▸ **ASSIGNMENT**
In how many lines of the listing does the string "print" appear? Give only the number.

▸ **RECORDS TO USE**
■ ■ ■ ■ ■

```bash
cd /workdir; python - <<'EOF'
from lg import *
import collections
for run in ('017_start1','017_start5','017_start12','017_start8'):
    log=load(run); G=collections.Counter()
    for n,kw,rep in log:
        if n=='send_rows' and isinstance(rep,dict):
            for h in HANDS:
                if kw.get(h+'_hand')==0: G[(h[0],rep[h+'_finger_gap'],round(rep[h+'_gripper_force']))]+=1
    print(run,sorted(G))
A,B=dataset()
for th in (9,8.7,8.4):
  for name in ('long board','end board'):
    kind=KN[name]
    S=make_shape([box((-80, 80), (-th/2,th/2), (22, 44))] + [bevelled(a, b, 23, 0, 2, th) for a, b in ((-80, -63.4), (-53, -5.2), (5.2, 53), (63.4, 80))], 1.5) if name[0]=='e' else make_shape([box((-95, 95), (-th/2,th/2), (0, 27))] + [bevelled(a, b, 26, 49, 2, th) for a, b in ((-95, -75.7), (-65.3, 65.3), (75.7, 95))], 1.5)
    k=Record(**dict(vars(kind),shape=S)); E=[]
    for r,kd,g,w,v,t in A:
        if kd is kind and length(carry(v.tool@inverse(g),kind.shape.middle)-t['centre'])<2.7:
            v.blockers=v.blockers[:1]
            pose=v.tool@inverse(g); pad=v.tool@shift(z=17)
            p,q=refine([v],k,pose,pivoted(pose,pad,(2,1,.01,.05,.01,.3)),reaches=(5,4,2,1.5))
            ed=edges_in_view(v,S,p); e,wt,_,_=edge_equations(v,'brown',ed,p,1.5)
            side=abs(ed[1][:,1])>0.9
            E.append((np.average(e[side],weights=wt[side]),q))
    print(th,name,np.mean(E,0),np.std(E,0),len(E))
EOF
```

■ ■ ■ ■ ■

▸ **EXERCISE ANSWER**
2